Okej ale w żadnym wymienionym przez Ciebie filmie nie jest to "nachalne"no w nowym Spidermanie owszem ale zręcznie to zrobili no i bardziej dla nastolatków-spoko.Po drugie kobiety superbohaterów zazwyczaj źle kończą.

ocenił(a) serial na 3
klaudia2251

Slade miał zwidy i tyle, więc nie wiem czy można tu dużo mówić o miłości. Co do filmów masz rację tylko, że filmy masz z trzy i tyle, a w serialu musisz pokazywać związek przez kilkadziesiąt odcinków.

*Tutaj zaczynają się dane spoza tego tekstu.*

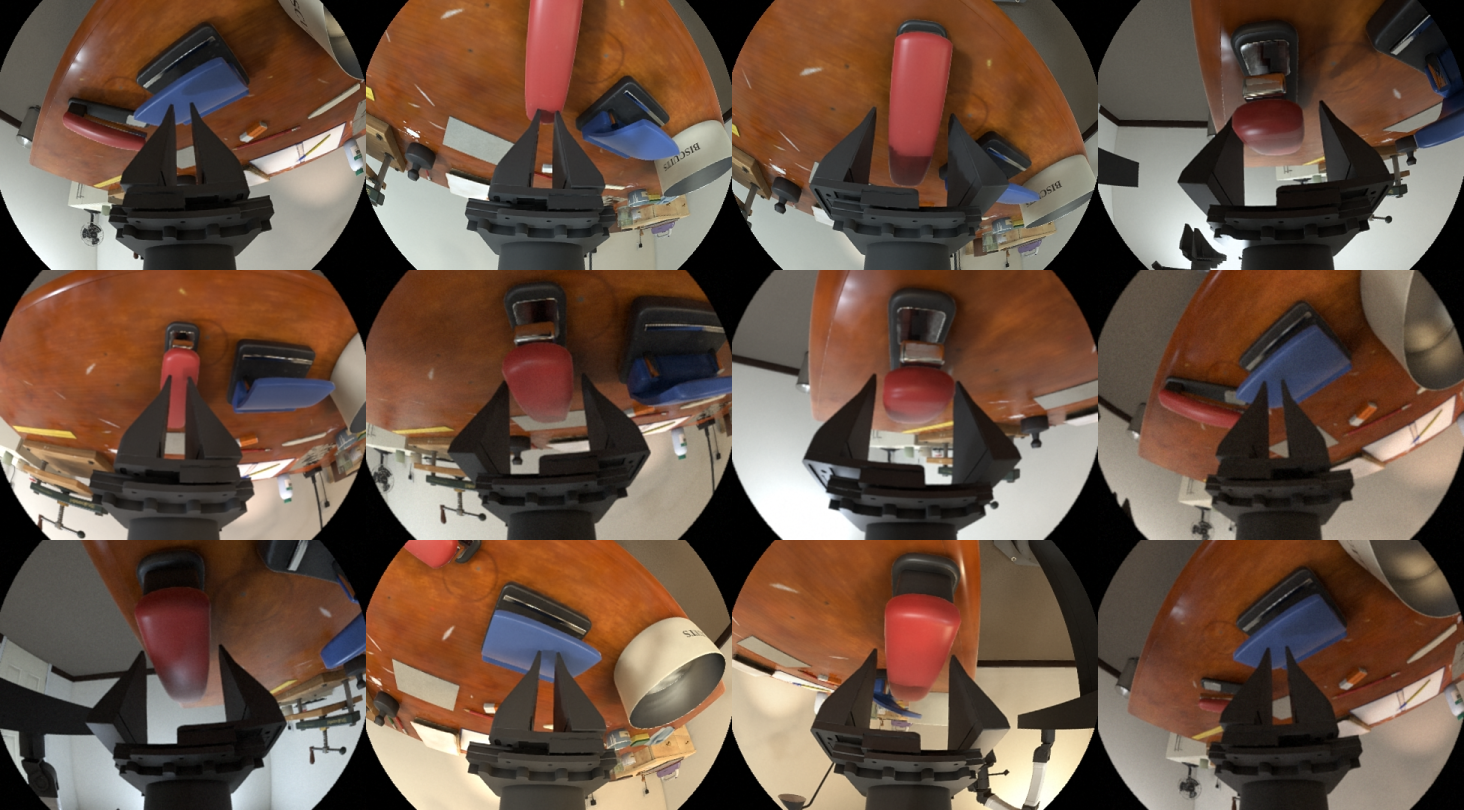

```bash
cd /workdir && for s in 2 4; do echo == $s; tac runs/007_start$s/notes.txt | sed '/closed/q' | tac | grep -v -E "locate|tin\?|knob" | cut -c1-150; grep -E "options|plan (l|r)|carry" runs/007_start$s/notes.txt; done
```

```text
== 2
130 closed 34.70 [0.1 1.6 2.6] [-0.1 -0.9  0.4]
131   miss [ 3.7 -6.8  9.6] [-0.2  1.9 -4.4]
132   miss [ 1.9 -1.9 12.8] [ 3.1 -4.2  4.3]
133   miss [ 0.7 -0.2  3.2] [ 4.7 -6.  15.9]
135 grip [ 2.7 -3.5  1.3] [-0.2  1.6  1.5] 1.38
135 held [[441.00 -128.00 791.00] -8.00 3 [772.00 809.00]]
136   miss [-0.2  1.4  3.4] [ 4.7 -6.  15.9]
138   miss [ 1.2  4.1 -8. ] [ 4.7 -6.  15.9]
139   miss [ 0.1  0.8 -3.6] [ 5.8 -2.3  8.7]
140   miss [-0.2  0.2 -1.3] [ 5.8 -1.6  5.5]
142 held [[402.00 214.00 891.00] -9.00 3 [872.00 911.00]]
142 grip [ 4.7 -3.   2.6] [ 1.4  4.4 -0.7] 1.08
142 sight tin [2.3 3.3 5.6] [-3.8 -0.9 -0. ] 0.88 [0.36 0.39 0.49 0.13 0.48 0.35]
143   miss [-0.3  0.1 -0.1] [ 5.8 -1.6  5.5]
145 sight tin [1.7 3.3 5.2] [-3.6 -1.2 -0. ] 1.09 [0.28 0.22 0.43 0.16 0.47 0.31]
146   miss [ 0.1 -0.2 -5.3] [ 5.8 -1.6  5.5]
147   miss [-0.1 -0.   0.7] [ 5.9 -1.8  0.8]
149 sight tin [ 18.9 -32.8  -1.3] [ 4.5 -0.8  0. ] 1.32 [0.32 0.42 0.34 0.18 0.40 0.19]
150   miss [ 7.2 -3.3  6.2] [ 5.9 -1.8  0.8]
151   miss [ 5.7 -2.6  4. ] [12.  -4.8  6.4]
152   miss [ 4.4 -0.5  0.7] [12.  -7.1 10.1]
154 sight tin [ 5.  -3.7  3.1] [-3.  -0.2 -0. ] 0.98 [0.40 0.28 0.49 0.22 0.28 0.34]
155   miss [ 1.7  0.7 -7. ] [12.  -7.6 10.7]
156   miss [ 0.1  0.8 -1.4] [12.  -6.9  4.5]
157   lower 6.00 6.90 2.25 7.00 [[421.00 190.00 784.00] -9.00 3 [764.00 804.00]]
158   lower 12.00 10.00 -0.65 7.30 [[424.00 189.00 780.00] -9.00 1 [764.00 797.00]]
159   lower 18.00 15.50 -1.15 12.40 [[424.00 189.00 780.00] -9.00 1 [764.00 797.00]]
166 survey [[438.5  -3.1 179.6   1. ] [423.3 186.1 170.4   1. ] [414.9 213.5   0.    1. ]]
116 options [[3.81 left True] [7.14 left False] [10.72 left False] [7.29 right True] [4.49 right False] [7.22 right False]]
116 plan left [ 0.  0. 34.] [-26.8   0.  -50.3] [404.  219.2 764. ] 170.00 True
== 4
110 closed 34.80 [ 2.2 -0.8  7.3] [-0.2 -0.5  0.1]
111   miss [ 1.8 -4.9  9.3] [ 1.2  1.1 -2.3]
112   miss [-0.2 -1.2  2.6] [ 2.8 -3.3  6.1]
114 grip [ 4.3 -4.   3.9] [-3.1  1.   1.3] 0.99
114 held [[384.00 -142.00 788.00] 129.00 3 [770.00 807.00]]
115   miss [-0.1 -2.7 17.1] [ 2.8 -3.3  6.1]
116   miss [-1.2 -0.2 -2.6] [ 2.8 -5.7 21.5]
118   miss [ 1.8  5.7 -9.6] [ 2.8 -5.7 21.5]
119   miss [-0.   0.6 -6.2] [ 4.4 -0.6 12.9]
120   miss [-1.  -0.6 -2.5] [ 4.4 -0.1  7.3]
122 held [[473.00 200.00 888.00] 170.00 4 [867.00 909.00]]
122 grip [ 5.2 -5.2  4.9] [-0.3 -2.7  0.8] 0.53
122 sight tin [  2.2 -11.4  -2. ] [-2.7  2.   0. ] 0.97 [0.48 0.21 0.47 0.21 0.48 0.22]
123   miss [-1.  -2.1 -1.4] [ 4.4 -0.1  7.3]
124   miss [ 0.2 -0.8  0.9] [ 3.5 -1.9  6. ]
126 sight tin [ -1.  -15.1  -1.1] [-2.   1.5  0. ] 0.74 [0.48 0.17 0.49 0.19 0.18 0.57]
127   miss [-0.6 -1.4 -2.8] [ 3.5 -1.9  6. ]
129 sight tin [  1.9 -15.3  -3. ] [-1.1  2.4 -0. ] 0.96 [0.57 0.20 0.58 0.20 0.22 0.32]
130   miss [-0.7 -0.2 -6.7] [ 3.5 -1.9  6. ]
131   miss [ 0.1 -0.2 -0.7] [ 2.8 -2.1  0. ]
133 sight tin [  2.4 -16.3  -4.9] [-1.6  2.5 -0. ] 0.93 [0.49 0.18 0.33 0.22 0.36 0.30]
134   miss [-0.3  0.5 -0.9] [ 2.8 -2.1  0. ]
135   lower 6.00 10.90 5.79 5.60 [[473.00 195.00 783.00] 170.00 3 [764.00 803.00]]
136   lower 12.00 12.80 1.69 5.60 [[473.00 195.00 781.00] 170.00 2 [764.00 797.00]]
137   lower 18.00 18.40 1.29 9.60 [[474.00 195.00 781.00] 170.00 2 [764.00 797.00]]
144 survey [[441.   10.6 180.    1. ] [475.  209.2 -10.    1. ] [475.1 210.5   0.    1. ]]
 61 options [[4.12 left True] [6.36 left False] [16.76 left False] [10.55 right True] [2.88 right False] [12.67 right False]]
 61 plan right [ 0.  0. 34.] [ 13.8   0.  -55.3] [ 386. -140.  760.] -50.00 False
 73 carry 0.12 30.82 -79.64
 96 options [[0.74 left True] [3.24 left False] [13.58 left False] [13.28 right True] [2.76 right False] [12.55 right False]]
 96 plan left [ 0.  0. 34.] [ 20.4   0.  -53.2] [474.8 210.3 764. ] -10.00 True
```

Myślę, że nikt tu nie pisze o całkowitym braku scen miłosnych, jednakże kiedy ktoś morduje ludzi to raczej nie pora na pogawędkę o kochaniu...

ocenił(a) serial na 6
kosciolek8

Slade coś miał do Shado ale nie wiadomo co-coś napewno.Jako że Mirakuru zwiekszało siłę ,emocje ,to coś Slada stało się obsesją w stosunku do Shado.

ocenił(a) serial na 3
piekielny84

Czuć czuł, ale gdyby nie mirakuru to wątpię czy chciałby wyrżnąć całe miasto. Pewnie by nawet zrozumiał tłumaczenie Olivera.

ocenił(a) serial na 7
kosciolek8

No własnie...nie ważne czy był na mirakuru czy nie..coś ewidentnie czuł. Swoją drogą szczerze współczuję takiego wyboru i może i ja bym zrozumiała tłumaczenie Olivera:) Co do filmów to one trwają ok.2h więc wiadomo, że w filmie o superbohaterze będzie głównie akcja a nie romans...widz sobie musi trochę dopowiedzieć. Co do serialów..zwłaszcza współczesnych, gdzie kreci się kilkaset odcinków to twórcy mogą poszaleć i dokładnie rozkładać postać i jego odczucia na części pierwsze:p Na złość Wam Chłopakom:p W każdym razie...przyjrzyjcie się uważnie, tych scen Olicity w tym sezonie jest jak na lekarstwo...za to dużo jest rozmów o ogólnych uczuciach, odczuciach Olivera i dlatego ma się takie wrażenie.

Przykro mi Kochani...Oliver to ważliwy chłopak..będzie szukał tej miłosci aż ą znajdzie:p

ocenił(a) serial na 3
klaudia2251

Nie ma sensu dyskutować, jeśli bym był w takiej sytuacji i naprawdę kochał już nie wiem kogo bo Oliver co chwilę jakąś inną.To zakończyłbym zabawę w superbohatera i tyle. W Batmanie Nolana było to idealnie opisane, Rachel nie wybrała Bruce'a bo wiedziała, że on nie zrezygnuje z bycia "Topkiem". I prawda jest taka, że nie da się pogodzić tych dwóch rzeczy i chyba on powinien wiedzieć o tym najlepiej, rodzice, Sarah, Tommy, Shado. ojciec Shado nie wiemy kogo jeszcze stracił przez kolejne lata "pobytu na wyspie". Podsumowując, jeśli kocha Felicity to by ją odtrącił nie tylko pod względem uczuć ale także wywalił z ekipy i dał jej normalnie żyć, ale wiadomo to jest serial a nie życie. Jeśli uda im się połączyć ich w sensowny sposób, to niech są razem. I nie wiem może to tylko moje wrażenie, ale nie bardzo wiem jakby mieli pisać ich sceny bo oni nic nie mają ze sobą nic wspólnego, oprócz tego, że dzielą sekret.

ocenił(a) serial na 7
kosciolek8

Ach kocham Batmana, kocham Nolana! Masz oczywiścię rację i zgadzam się z Tobą w kwestiach prawdziwego życia ale na szczęście to tylko serial:) Nie wiem tylko czemu tak wszyscy się czepiają tego, że nie mają nic wspólnego ze sobą. Jak już komuś wcześniej pisałam..przyjaźnią się a to bardzo dużo, to ile ewidentnie Felicity znaczy dla Olivera widać w 3x01 jak mówi do niej, że była pierwszą osobą w której zobaczył osobą...nie cel ani zagrożenie. Do tego maja podobny cel w życiu..pomagać innym. A to, że charaktery odmienne..to chyba dobrze.

ocenił(a) serial na 10
klaudia2251

Felicity i Oliver się uzupełniają wzajemnie dlatego tak idealnie do siebie pasują.

ocenił(a) serial na 6
MagdaLena121

Merlin i Artur w Przygodach Merlina też się uzupełniali a mimo tego nikt ich nie parował.